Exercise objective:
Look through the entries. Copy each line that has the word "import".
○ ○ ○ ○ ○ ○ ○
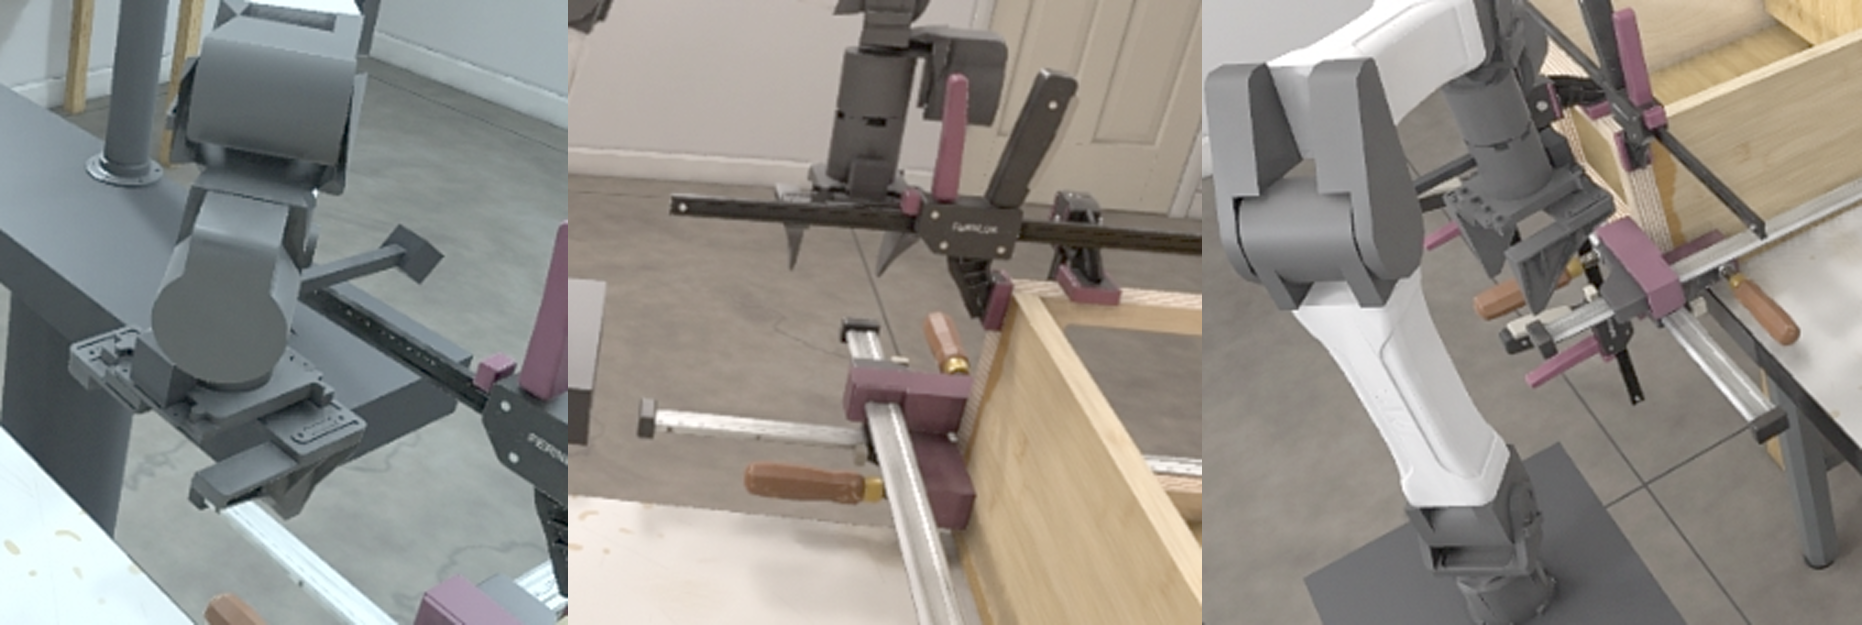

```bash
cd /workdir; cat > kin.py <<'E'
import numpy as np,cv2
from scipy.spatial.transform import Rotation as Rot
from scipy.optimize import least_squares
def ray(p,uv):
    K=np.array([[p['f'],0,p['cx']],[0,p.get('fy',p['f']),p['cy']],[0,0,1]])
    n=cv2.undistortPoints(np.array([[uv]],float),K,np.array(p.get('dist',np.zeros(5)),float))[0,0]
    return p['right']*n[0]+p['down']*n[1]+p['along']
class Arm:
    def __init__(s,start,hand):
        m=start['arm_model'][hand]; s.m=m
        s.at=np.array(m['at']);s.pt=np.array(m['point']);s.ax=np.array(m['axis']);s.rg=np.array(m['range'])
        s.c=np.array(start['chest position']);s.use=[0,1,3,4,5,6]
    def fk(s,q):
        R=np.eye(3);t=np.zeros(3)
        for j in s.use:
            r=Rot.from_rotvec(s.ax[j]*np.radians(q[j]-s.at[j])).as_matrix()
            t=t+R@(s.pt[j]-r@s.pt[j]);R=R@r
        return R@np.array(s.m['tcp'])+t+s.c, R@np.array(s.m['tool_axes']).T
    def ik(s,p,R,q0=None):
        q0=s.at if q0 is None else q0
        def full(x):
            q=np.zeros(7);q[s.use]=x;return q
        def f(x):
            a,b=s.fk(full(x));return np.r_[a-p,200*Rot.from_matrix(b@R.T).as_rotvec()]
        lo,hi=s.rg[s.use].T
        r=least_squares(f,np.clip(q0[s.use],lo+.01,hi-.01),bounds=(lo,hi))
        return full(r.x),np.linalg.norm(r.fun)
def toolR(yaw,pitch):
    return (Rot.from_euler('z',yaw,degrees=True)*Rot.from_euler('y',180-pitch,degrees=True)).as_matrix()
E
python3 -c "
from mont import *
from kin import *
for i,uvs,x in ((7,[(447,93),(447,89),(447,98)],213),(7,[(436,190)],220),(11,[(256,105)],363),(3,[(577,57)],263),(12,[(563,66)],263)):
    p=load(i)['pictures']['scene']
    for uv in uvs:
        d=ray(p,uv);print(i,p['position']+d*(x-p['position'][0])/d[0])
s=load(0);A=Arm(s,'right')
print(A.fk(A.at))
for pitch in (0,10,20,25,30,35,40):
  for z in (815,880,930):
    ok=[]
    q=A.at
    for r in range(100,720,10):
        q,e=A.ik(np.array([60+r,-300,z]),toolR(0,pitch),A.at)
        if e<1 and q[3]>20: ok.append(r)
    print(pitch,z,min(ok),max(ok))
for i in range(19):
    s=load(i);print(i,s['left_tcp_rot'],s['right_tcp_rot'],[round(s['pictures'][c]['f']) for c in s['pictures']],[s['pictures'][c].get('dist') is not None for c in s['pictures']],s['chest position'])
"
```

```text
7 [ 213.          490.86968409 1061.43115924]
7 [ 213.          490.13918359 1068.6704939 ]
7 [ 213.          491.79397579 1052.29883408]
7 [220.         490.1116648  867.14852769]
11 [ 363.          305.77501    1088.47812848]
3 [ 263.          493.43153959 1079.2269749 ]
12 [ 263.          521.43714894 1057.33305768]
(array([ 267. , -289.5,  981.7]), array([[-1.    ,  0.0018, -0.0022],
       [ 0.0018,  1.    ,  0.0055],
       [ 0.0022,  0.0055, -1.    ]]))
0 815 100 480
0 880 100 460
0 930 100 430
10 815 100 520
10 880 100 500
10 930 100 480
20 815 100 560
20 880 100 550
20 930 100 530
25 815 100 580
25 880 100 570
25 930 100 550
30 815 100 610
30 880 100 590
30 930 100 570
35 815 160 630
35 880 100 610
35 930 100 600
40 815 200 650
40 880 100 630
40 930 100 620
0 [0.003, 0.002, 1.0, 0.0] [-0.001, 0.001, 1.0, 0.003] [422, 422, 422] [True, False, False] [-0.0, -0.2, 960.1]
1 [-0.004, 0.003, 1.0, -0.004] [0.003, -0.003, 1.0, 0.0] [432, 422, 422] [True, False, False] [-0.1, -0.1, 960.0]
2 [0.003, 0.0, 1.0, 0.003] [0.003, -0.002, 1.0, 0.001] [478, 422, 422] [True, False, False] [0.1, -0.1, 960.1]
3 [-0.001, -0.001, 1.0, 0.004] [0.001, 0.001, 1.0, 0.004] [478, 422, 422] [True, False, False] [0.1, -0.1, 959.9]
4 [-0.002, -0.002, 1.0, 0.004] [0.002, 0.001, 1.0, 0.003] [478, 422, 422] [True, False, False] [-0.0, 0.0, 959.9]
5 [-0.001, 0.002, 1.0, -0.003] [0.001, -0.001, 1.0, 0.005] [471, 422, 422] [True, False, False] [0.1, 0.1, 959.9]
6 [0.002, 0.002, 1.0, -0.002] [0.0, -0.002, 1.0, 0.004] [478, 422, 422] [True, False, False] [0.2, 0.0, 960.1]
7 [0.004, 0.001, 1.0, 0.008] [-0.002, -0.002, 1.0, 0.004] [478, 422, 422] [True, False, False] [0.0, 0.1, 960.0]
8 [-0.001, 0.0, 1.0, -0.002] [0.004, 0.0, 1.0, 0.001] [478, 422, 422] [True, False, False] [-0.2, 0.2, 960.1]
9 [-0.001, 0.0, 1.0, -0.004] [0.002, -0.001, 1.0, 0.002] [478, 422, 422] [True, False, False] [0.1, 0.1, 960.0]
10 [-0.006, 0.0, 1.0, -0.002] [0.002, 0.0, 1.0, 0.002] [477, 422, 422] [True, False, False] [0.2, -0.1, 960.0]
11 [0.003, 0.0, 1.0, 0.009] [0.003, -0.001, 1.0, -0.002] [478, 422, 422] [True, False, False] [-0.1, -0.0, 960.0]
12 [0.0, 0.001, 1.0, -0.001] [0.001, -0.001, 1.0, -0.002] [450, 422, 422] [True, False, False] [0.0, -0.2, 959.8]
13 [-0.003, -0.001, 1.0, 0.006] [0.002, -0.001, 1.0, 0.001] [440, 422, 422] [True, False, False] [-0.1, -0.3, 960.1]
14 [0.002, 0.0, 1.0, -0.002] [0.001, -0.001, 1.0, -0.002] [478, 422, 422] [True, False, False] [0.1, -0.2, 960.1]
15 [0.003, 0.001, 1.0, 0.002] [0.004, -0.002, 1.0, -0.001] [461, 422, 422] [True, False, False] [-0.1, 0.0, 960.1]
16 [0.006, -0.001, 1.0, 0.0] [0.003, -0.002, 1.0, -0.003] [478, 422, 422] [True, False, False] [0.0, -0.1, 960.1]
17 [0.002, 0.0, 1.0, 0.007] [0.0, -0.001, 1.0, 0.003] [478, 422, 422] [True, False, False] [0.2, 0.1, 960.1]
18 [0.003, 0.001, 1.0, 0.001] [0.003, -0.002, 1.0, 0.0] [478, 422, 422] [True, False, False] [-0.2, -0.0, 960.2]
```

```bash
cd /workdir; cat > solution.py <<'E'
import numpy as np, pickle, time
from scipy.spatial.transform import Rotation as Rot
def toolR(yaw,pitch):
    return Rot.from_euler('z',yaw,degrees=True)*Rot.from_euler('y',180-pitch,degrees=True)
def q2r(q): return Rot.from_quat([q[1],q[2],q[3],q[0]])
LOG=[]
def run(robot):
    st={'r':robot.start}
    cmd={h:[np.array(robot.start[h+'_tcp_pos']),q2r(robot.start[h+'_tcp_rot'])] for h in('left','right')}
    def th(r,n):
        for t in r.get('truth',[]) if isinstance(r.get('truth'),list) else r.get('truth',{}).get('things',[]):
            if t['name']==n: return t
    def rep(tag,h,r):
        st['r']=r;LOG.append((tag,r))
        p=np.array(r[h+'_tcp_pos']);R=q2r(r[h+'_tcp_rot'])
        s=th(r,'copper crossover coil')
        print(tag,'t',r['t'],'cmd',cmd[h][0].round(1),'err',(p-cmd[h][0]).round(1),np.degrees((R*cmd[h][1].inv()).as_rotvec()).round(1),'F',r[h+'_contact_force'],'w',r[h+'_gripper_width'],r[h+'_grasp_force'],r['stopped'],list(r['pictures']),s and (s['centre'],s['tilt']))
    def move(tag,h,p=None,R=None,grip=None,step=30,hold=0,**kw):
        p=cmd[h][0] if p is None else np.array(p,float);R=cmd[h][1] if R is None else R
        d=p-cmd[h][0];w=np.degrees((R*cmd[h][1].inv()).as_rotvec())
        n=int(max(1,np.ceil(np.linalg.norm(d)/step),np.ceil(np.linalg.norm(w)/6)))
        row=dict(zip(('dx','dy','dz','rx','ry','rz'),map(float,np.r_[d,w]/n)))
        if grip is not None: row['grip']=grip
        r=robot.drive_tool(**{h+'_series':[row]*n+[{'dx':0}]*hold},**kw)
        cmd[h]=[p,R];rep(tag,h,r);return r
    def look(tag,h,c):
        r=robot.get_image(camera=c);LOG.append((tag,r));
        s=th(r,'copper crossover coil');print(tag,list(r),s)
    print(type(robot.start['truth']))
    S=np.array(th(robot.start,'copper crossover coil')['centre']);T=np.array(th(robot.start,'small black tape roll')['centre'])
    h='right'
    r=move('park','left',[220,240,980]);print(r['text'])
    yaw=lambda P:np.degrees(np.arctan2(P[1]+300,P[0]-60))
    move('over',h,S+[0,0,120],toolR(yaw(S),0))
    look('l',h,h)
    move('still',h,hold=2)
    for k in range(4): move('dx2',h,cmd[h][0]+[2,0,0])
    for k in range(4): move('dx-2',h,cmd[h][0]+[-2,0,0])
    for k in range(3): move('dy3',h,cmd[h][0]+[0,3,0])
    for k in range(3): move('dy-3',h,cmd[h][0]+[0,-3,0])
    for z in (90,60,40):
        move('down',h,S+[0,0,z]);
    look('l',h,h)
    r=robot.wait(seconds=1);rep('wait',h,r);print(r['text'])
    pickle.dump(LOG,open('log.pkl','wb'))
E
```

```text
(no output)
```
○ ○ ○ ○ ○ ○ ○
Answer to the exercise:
import numpy as np,cv2
from scipy.spatial.transform import Rotation as Rot
from scipy.optimize import least_squares
from mont import *
from kin import *
import numpy as np, pickle, time
from scipy.spatial.transform import Rotation as Rot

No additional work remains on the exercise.